Esattamente 52 anni fa, il 5 luglio 1974, moriva a Bagheria l’unico cane che io abbia mai avuto in vita mia. In realtà era una femmina, un bastardino di mastino napoletano che mio padre, insigne musicologo, aveva battezzato “Wally” (pronuncia francese “Vallì” con l’accento sulla “i”) dal titolo dell’omonima opera lirica di Alfredo Catalani (1892).
Quando, alla fine degli anni Sessanta, fu costruita la palazzina nella circonvallazione di Bagheria che sarebbe diventata in seguito la nostra abitazione, gli zii che andarono ad abitarvi per primi sentirono la mancanza di un cane da guardia; c’era infatti un giardino tutto intorno all’edificio e a quei tempi la strada era molto solitaria.
Basti dire che la nostra, quella di mio cugino Pietro Maggiore e quella del dott. Martorana furono le prime tre palazzine di questa strada, chiamata poi “Via Papa Giovanni XXIII” per un’imperiosa decisione di Pietro, che un giorno scrisse a mano e piantò un segnale stradale con questo nome, precedendo, scavalcando e ispirando il Comune di Bagheria.

Il cane da guardia fu fornito da Pietro allorché il suo terribile mastino Taba generò quattro cuccioli, i primi tre dei quali furono icasticamente chiamati Ricky, Ula e Dean; la quarta cucciola fu regalata agli zii e arrivò piccolissima nel nostro giardino nell’estate del 1968.
Io avevo allora 14 anni, non avevo mai avuto un cane (né mai più ne ho avuti in seguito); e quando venimmo in Sicilia da Genova per le vacanze estive fui perplesso, incuriosito e poi affascinato dalla simpaticissima cucciola, che scorrazzava felice per il giardino giocando con i gatti che a loro volta costituivano il piccolo zoo di casa.

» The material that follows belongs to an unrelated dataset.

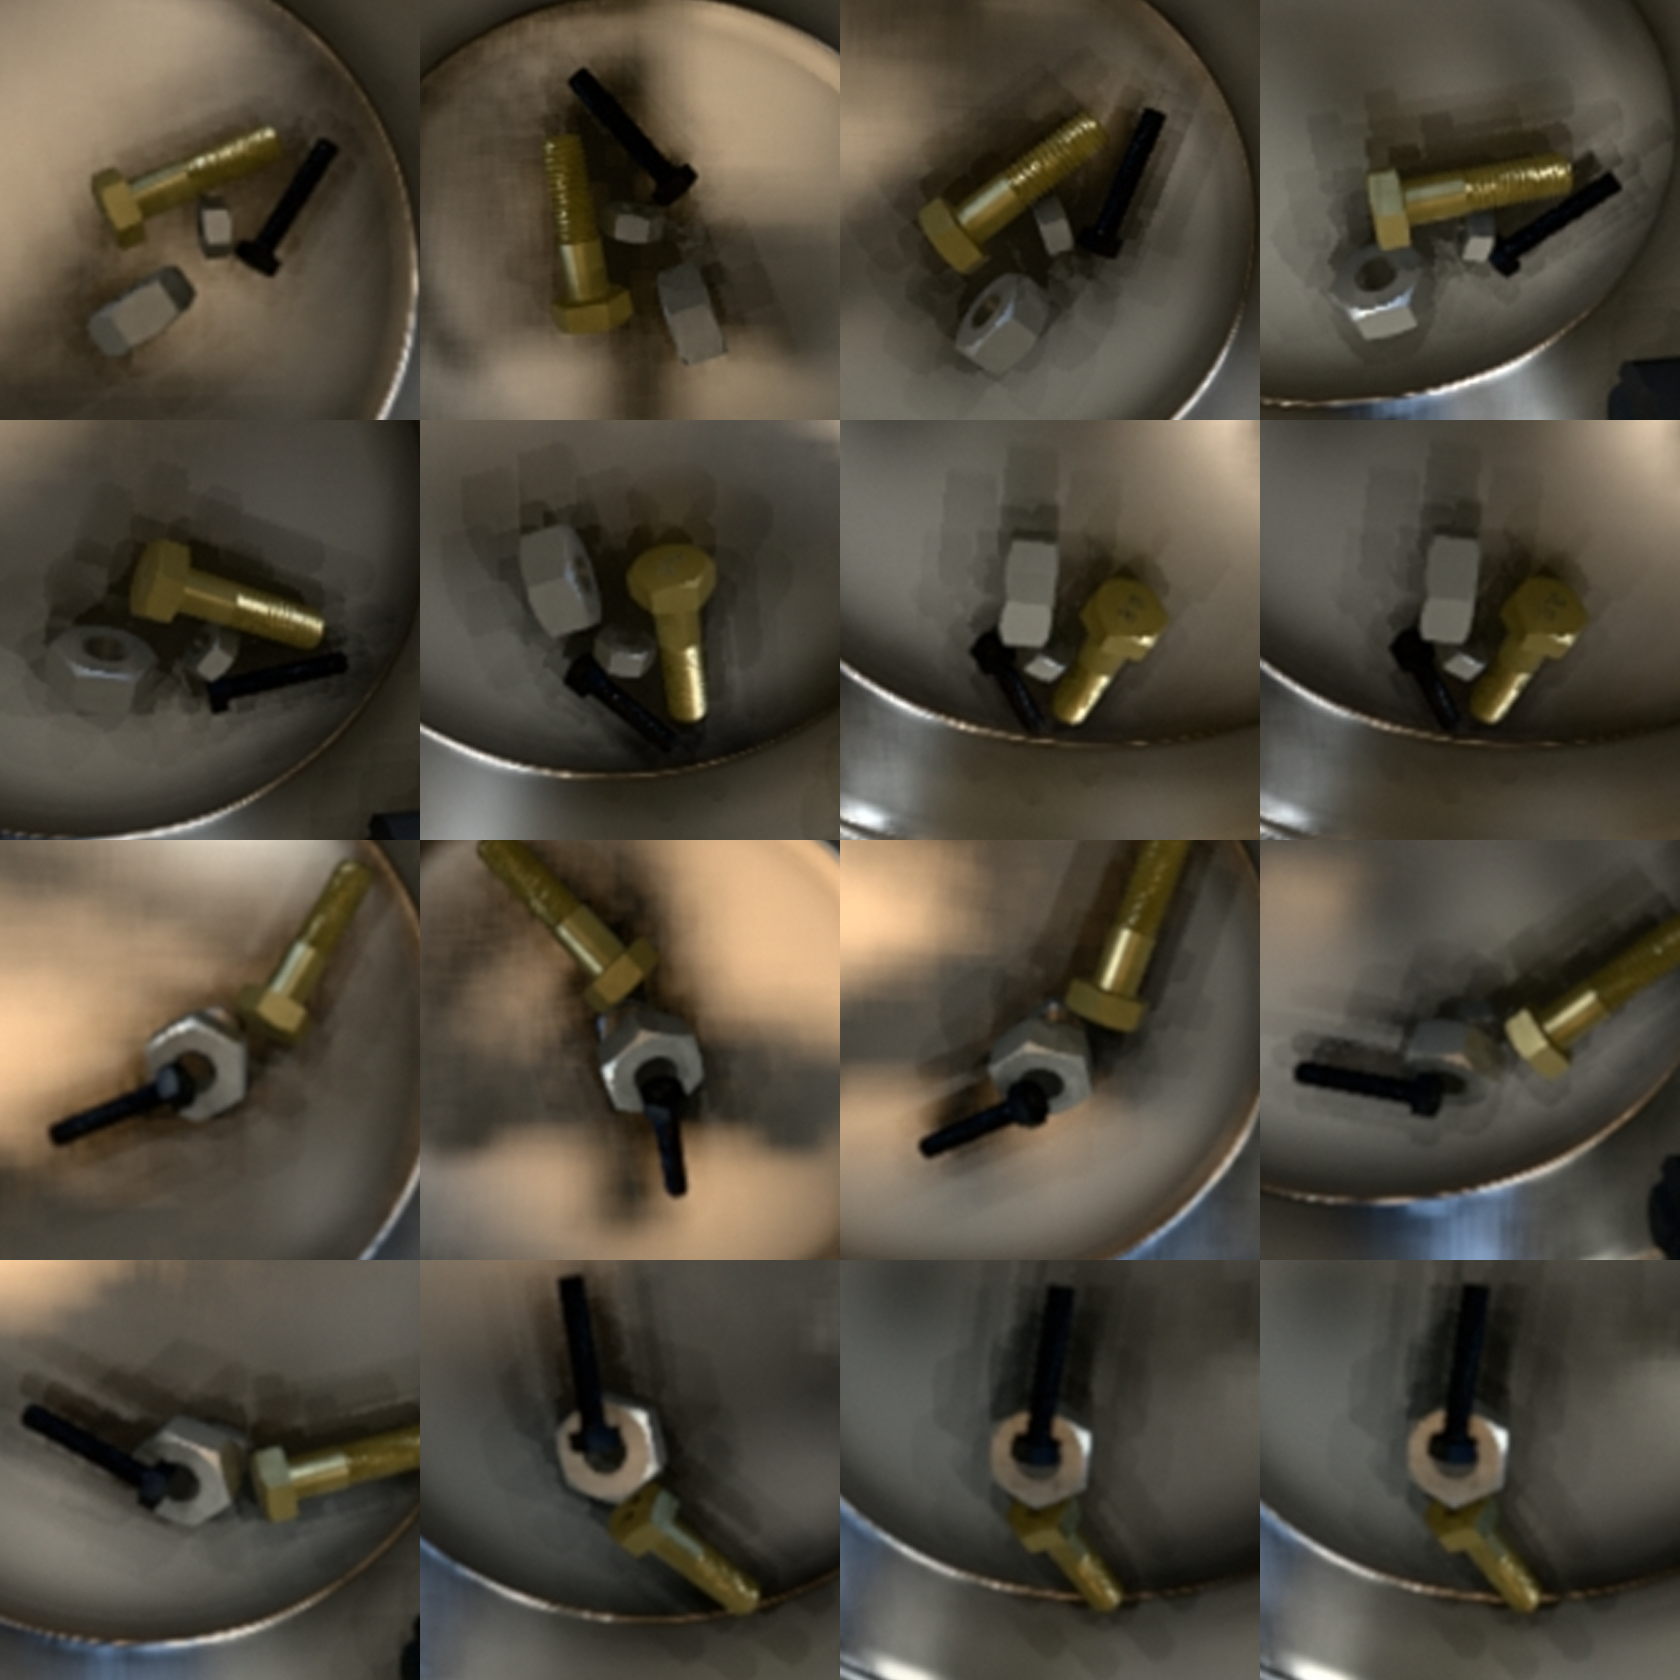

In quei due mesi di ferie ebbi modo di divertirmi molto con Wally, che si era affezionata tantissimo a noi, altrettanto affettuosamente ricambiata; mio padre aveva preso l’abitudine di accarezzarla nella pancia facendola mettere con le zampette all’aria: e questa azione faceva andare la cagnetta in brodo di giuggiole.
Finite le vacanze, tornammo a Genova; e per diversi mesi ci giungevano per lettera dagli zii le notizie puntuali sulla crescita di Wally ed eravamo sempre più ansiosi di rivederla.
A Natale, finalmente, tornammo in Sicilia: arrivammo a Palermo la notte fra domenica 22 e lunedì 23 dicembre 1968, con il Treno del Sole che portò sei ore e mezza di ritardo; i parenti, che erano venuti a prenderci e che ci avevano atteso per tutto quel tempo (all’epoca era impossibile dare e ricevere notizie sui treni in viaggio), ci condussero a Bagheria, dove arrivammo alle tre di notte.
Subito, appena scesi dalla macchina, ci venne addosso un enorme cane che dapprima ci fece paura, abbaiando di un’abbaiata che solo la conoscenza della lingua canina poteva far interpretare come gioiosa: era Wally, diventata un imponente mastino adulto. Rendendosi conto di averci spaventati, l’intelligentissima nostra amica si mise a pancia all’aria agitando le zampe, implorando da mio padre le carezze di una volta.
E noi, stanchi da trenta ore di viaggio, digiuni e assonnati, scoppiammo tutti a ridere vedendo papà che accarezzava la pancia di Wally come faceva in estate.



Wally visse poco più di sei anni. Quando venivamo in Sicilia, ci faceva sempre delle enormi feste. Era un animale intelligentissimo, sensibile, giocherellone; ma “sul lavoro” era implacabile e, quando qualche sconosciuto si avvicinava troppo al giardino della villetta con intenzioni poco chiare, ringhiava rabbiosamente riuscendo a intimidirlo.
Morì il 5 luglio 1974, assassinata dal comune di Bagheria, che dissennatamente lanciò del medicinale contro i topi per le strade: Wally lo mangiò e morì. Oggi ci sarebbero stati gli estremi per una denuncia, ma allora i tempi erano diversi.
MARIO PINTACUDA
Palermo, 5 luglio 2026
Durante le mie passeggiate, sento più spesso dire “megghiu i cani ca i cristiani”. Questo sentire cela una certa sfiducia nei confronti del genere umano che dovrebbe farci riflettere tutti.